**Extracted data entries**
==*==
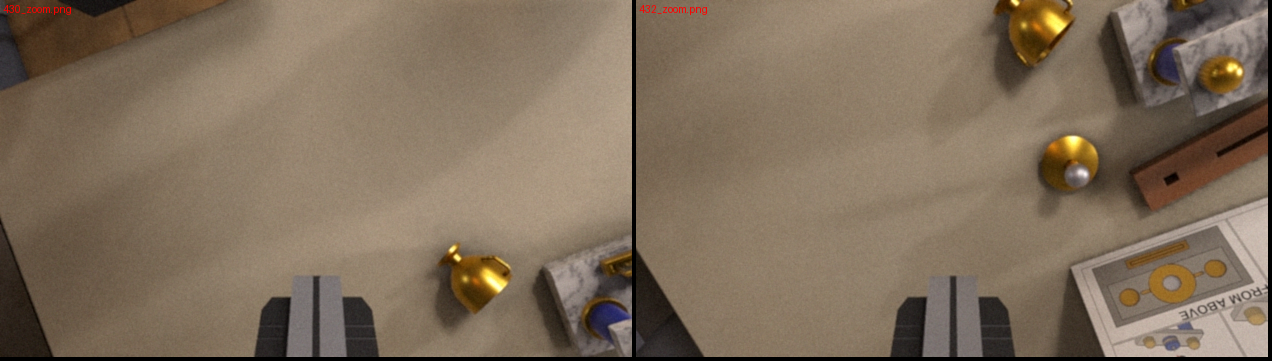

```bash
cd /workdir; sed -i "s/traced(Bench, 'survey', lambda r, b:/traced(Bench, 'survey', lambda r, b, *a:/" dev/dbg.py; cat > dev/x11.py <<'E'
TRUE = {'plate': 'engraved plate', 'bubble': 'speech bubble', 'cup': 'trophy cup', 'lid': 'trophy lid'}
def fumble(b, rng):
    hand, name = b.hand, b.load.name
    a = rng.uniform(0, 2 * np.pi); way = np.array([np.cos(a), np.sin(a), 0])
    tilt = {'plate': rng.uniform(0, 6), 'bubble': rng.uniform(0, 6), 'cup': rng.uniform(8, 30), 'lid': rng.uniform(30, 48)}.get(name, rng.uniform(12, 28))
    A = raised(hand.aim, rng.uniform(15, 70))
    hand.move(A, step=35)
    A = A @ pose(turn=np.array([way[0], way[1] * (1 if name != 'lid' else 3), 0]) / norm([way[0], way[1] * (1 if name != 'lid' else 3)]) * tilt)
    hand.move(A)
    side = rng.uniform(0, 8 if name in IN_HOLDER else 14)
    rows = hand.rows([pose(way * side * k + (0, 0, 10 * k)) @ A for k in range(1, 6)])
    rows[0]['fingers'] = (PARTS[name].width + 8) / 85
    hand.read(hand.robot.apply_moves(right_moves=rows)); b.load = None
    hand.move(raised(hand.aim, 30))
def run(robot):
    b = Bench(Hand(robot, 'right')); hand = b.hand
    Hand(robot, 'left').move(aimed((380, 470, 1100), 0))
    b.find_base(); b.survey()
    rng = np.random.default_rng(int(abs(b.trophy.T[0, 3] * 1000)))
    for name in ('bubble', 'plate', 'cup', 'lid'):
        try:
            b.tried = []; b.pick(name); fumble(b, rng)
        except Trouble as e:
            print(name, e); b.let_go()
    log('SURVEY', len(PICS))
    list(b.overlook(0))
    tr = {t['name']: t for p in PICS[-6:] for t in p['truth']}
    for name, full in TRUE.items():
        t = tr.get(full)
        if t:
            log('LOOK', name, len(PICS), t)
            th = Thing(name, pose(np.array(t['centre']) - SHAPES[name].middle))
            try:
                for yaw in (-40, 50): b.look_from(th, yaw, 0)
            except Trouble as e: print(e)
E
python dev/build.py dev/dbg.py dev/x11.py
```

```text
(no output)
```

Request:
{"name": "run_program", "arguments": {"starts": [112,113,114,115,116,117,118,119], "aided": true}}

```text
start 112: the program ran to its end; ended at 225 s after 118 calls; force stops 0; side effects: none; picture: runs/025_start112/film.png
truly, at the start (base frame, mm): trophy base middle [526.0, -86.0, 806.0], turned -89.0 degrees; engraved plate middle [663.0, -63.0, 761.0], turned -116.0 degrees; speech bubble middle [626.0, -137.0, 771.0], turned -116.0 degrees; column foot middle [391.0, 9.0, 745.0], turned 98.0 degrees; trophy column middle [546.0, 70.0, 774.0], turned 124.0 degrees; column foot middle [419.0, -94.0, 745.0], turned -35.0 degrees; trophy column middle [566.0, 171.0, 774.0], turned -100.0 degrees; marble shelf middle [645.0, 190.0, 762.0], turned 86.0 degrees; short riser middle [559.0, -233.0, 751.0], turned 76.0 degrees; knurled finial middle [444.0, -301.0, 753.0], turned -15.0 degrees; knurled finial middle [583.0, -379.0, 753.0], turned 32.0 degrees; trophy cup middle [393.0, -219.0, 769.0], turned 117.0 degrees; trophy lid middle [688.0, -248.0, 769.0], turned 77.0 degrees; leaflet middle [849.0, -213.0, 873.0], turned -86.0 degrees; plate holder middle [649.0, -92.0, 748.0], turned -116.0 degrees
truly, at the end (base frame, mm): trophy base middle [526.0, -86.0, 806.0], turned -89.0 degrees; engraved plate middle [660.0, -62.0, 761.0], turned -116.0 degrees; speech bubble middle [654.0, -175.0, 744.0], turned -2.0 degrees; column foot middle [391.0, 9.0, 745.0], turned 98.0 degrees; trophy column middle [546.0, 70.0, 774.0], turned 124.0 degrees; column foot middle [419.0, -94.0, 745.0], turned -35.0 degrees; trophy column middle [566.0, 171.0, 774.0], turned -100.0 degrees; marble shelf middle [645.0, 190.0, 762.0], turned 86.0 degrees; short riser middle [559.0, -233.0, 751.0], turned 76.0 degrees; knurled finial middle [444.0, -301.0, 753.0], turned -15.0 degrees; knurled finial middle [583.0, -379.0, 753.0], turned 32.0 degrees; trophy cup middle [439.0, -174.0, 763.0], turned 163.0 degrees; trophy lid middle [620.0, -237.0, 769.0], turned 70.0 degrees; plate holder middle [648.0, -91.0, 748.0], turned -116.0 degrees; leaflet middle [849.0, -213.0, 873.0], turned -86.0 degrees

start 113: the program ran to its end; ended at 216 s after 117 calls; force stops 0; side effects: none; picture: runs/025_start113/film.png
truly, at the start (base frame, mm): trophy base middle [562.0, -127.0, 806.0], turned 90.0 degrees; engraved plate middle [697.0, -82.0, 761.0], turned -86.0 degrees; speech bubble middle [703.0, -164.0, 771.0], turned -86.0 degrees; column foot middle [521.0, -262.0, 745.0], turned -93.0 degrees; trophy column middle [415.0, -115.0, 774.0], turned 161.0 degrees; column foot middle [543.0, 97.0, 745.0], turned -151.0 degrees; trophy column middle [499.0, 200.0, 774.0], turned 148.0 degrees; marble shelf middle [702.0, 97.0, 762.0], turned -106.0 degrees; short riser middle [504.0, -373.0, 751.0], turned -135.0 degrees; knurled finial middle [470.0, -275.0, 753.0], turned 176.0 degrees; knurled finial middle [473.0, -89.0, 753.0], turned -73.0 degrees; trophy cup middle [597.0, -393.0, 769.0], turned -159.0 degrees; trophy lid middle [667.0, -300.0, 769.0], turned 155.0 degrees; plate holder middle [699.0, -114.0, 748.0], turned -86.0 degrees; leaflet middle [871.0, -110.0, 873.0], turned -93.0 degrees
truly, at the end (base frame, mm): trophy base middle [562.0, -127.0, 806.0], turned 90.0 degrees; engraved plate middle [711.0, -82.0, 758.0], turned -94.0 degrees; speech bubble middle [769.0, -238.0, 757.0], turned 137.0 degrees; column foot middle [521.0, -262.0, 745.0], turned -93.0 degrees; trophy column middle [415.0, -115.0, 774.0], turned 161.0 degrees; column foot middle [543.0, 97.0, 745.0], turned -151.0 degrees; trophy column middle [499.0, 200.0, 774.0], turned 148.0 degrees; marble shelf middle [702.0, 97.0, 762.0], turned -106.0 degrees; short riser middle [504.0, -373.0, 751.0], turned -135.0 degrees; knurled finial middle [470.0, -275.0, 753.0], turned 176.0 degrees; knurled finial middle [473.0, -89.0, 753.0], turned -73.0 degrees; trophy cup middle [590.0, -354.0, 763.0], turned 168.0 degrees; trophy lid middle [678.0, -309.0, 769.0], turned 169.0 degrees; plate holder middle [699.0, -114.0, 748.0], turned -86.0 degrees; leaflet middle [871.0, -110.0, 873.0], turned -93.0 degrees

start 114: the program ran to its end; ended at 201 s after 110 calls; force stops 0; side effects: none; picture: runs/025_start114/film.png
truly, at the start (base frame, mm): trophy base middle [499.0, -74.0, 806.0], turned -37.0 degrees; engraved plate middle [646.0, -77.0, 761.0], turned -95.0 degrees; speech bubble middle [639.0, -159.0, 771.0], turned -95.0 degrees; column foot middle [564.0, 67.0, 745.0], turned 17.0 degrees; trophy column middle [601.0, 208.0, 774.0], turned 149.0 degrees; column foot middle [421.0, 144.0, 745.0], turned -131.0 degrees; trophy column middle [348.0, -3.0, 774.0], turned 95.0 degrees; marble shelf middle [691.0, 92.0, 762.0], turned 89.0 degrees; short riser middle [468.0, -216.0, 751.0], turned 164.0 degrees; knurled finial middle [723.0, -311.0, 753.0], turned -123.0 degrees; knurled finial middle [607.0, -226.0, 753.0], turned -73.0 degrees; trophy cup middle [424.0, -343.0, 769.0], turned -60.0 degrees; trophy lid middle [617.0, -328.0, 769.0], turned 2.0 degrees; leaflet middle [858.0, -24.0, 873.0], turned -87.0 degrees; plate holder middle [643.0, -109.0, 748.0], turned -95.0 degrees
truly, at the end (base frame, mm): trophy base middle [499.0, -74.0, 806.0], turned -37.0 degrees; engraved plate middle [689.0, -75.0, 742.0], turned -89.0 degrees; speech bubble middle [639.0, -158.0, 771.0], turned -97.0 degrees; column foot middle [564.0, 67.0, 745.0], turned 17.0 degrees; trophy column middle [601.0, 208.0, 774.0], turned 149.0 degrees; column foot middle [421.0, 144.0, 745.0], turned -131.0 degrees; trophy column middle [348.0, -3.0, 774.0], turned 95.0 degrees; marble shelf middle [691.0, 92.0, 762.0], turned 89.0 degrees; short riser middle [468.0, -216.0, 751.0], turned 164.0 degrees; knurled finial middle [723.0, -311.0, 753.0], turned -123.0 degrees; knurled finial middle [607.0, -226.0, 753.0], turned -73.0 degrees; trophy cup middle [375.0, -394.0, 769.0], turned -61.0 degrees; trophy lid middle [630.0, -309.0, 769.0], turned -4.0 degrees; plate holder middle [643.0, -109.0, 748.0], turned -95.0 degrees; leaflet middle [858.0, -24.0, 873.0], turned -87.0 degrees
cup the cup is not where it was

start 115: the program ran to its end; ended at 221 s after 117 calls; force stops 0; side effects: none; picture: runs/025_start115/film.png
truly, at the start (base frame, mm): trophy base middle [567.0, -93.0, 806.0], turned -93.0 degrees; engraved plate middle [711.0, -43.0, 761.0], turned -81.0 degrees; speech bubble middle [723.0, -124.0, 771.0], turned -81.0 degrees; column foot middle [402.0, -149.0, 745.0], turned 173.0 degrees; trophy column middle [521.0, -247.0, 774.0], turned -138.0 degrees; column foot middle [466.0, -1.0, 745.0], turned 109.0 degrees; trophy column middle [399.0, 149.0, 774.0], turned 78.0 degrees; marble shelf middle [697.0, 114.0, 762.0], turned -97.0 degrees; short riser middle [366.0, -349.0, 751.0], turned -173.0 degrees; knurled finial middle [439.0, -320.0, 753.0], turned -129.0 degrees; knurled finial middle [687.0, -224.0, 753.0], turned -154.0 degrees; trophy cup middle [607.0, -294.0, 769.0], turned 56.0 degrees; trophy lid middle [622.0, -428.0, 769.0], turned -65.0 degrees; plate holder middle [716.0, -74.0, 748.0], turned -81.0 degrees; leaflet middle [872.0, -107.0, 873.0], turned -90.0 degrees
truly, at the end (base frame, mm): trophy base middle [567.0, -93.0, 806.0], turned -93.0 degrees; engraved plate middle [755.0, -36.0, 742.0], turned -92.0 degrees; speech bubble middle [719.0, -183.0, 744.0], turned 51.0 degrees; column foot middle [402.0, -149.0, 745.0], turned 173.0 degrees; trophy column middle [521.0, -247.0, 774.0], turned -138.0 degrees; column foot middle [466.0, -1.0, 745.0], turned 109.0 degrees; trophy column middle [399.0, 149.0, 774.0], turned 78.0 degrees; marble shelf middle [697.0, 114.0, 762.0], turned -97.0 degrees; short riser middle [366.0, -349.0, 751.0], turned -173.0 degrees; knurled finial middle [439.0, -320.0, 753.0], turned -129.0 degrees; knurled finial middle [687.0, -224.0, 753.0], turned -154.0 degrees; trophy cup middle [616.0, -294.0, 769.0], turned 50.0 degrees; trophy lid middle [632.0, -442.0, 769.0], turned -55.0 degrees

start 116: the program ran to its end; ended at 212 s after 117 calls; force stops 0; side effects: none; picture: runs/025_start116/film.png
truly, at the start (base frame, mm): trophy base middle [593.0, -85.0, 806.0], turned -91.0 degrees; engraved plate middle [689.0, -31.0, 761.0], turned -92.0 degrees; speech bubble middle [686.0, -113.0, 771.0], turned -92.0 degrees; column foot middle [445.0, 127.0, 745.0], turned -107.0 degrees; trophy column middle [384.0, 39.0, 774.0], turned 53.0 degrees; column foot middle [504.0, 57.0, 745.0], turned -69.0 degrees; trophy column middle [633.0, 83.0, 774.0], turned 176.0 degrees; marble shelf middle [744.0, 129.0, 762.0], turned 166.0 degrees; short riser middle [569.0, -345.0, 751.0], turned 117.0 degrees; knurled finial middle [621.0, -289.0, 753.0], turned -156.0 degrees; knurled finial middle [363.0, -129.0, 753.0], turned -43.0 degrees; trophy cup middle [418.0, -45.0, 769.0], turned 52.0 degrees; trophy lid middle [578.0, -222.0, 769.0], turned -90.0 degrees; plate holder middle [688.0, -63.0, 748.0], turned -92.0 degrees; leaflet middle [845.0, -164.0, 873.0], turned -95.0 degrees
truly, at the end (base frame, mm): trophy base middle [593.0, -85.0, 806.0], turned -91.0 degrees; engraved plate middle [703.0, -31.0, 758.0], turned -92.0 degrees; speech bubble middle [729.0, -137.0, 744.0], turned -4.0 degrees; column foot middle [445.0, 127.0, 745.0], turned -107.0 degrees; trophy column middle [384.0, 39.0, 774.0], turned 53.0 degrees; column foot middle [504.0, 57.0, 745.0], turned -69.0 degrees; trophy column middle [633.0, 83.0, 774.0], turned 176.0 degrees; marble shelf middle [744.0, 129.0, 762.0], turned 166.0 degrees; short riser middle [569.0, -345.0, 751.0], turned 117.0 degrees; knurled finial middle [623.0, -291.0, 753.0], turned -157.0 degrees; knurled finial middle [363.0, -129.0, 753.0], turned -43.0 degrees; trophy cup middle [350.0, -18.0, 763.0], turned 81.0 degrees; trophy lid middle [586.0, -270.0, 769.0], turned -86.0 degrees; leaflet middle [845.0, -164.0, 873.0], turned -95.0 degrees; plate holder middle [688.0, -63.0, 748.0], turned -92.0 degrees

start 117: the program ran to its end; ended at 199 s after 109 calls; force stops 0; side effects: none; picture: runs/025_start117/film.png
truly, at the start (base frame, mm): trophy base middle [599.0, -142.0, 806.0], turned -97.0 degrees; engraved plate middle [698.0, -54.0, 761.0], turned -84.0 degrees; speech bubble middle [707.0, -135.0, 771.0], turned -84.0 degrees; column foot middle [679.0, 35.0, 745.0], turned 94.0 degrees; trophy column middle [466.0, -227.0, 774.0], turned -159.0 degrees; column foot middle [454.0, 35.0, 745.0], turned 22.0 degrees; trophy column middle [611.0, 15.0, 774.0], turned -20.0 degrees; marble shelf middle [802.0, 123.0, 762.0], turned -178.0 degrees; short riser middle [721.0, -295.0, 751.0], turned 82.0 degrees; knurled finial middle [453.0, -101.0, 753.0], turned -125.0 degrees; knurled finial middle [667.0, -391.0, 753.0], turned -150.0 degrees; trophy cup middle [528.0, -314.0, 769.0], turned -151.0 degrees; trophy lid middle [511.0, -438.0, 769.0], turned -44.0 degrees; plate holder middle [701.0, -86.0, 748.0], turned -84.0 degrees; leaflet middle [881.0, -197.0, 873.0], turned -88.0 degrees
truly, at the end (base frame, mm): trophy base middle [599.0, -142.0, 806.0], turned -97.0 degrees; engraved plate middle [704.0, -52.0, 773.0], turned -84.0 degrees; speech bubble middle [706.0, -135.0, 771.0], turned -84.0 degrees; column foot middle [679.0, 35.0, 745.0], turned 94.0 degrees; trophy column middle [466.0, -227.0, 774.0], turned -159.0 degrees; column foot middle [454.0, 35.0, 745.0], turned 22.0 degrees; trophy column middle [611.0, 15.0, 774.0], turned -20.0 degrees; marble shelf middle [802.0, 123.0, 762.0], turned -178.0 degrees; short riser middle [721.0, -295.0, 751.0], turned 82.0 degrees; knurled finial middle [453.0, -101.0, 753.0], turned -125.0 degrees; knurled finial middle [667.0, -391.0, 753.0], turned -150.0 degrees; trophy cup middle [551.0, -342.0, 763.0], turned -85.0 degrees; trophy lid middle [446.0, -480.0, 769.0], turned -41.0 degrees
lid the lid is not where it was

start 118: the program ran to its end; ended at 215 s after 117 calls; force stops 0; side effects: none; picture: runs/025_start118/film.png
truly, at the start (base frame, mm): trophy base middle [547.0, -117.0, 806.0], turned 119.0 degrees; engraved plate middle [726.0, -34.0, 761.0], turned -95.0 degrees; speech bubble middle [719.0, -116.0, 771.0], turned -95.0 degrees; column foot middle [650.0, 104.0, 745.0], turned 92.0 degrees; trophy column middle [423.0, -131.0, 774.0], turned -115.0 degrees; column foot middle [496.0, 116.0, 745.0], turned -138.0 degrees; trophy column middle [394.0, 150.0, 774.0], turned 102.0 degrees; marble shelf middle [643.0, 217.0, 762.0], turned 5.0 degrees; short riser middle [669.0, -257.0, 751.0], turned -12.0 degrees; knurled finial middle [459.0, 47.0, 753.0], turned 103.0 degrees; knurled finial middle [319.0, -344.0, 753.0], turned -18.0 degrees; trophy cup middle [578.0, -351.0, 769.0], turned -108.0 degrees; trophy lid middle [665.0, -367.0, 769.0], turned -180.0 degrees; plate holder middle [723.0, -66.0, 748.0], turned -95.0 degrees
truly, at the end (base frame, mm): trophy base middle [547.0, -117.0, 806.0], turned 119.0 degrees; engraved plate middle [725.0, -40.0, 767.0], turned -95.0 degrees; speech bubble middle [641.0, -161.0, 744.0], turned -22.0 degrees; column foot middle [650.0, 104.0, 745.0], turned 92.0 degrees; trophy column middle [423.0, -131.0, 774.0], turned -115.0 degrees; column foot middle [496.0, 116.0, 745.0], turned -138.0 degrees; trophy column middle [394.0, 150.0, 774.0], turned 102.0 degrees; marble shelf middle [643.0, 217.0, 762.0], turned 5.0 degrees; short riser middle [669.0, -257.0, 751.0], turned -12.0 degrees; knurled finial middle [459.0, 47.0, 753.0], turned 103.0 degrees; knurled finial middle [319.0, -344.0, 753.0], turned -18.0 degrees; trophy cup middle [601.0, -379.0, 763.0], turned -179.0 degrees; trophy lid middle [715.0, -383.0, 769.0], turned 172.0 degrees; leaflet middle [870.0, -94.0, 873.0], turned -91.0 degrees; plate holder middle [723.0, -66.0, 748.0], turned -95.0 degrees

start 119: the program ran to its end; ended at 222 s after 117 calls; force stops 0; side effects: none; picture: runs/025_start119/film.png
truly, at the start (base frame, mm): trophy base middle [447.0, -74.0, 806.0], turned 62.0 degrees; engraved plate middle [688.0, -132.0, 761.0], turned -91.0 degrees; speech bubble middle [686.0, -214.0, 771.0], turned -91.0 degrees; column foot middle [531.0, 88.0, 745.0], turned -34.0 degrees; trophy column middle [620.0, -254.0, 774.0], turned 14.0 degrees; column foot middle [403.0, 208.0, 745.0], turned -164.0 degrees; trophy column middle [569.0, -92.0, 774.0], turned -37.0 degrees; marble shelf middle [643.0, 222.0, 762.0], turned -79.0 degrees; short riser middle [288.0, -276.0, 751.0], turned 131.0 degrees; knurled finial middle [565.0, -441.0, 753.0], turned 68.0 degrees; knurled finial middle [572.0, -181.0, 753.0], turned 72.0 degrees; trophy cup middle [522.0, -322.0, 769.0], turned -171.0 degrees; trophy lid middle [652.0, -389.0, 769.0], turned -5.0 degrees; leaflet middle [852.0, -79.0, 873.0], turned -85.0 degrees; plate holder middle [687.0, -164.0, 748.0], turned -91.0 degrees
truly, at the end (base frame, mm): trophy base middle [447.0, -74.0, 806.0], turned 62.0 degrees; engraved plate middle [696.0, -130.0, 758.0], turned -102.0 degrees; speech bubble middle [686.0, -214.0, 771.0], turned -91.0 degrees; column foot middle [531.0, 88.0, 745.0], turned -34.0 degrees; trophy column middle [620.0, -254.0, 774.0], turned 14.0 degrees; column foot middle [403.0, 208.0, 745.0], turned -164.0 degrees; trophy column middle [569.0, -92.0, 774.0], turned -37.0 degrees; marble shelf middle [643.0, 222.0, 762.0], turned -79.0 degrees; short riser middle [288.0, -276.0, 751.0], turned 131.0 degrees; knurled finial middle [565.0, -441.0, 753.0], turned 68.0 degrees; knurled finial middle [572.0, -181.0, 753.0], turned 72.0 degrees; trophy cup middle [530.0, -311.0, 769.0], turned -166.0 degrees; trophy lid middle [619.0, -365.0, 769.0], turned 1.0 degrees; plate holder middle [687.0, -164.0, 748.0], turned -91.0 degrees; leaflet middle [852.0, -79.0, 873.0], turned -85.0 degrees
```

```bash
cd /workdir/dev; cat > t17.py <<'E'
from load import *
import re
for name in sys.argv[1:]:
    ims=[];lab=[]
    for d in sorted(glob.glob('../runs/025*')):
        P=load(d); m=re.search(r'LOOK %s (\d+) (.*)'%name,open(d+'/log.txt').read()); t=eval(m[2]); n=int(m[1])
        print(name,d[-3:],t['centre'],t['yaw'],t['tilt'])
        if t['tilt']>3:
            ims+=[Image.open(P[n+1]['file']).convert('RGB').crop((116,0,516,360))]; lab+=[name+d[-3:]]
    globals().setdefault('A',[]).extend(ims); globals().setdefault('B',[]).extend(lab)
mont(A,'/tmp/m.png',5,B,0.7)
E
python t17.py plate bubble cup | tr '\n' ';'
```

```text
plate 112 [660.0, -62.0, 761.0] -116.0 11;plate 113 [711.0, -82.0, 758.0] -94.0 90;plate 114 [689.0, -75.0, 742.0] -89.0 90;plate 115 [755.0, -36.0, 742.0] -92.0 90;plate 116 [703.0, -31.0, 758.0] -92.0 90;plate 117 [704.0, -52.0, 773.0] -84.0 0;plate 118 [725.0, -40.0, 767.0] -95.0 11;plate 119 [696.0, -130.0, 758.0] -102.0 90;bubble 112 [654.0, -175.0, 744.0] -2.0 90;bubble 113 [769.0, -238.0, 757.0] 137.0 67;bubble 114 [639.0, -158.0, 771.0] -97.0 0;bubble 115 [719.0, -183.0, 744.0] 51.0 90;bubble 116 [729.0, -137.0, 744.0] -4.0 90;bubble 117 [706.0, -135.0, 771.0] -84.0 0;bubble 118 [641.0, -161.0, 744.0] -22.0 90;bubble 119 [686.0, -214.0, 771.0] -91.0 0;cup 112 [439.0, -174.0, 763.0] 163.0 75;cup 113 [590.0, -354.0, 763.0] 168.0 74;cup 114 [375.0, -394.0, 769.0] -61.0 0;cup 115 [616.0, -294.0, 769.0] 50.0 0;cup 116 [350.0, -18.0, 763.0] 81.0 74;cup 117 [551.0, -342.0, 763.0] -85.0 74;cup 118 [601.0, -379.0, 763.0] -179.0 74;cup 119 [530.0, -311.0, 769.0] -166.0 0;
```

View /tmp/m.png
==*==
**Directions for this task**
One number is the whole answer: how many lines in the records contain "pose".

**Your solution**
3